Fitness regimen

work out regimenI occasionally blog about my attempts to get into better shape and struggles with remaining motivated.  Starting last week my trainer and I changed my work out routine.

In lieu of meeting twice a week for a one hour we will now meet three times a week.  Once a week we will have a one hour session focusing on my back and chest, and twice a week we shall meet for thirty minutes;  one session will focus on arms and one session will focus on shoulders.

I like the idea of splitting one of my one hour sessions.  In theory, this will make sure that these muscle groups will get more attention.  As time permits,  I’m hoping to incorporate cardio either before or after the shorter work outs.  I’ll let you know how it works out.  What are you doing? Any tips or suggestions are always welcome.

7 responses to “Fitness regimen

  1. Crossfit… In two months I saw more significant changes than I had in an entire year, esp along my midsection. That coupled with low intensity cardio gave me great results…

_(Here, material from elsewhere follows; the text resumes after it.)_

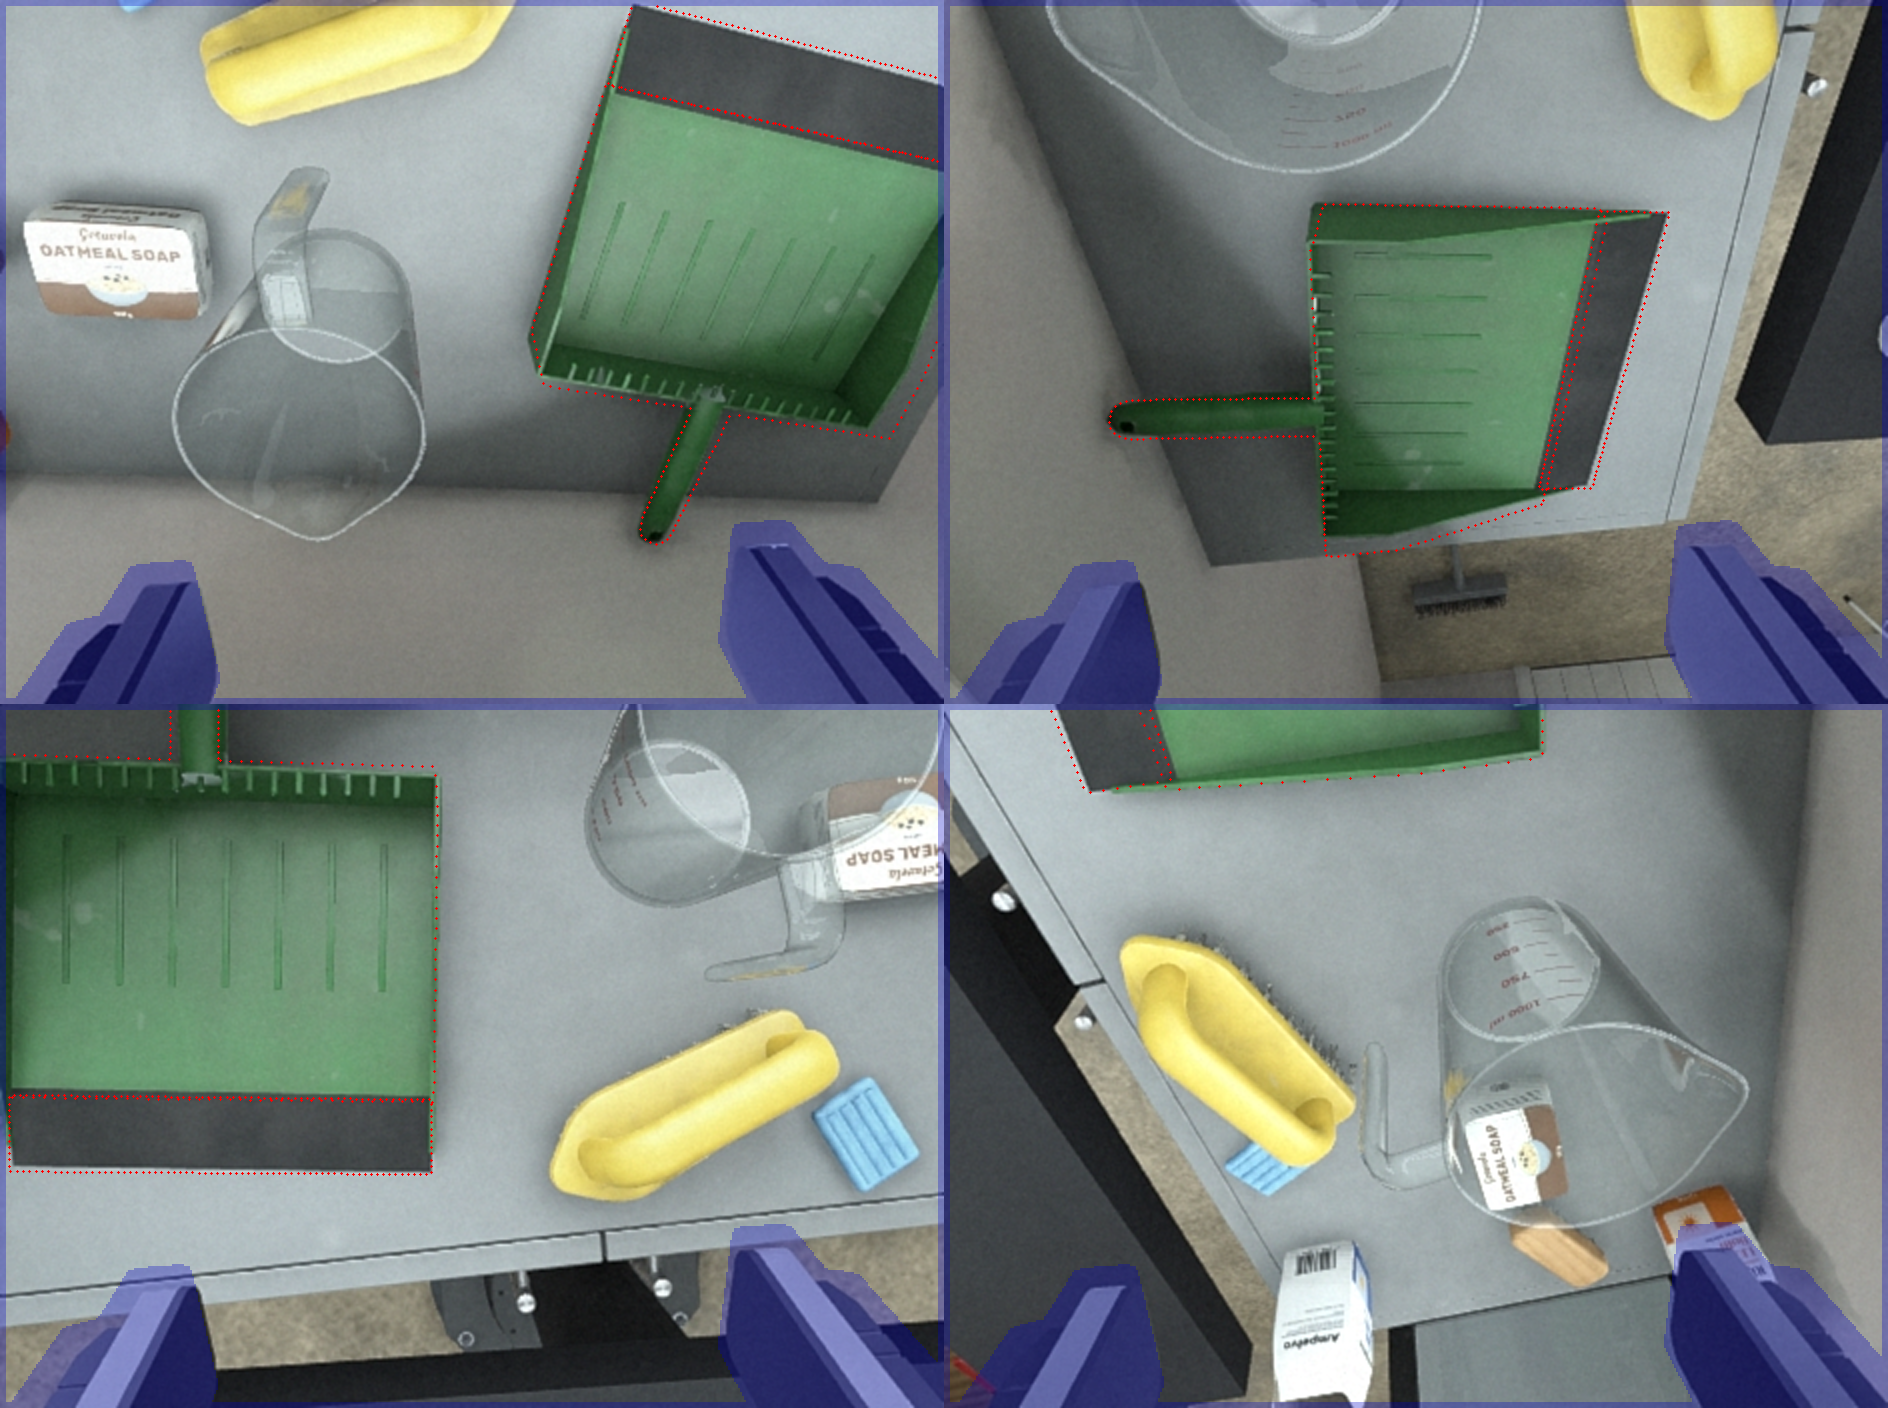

  2. I wanted to thank you for helping me get in touch with your personal trainer Kris through one of the older posts. He is been very good to say the least! I am definitely seeing the results! Also, great blog!


  3. I typically work out in short sessions, no more than a half hour a day, because I get discouraged if I hammer at it for any longer. I learned this method from reading “The Truth About Six Pack Abs,” which is obviously focused on helping you develop abs, but it also has an effective system for helping you stay motivated to work out. My review of “Six Pack Abs” is at my website.


  4. I doing crossfit training! It’s short, intense and I keep sweating even after I shower! It’s good fun as well!
    I also do a fair bit of power yoga to balance things off!



  5. I am so undisciplined. I need to get back into a routine but someone offers me wine and then, well then its all over :). You are very good!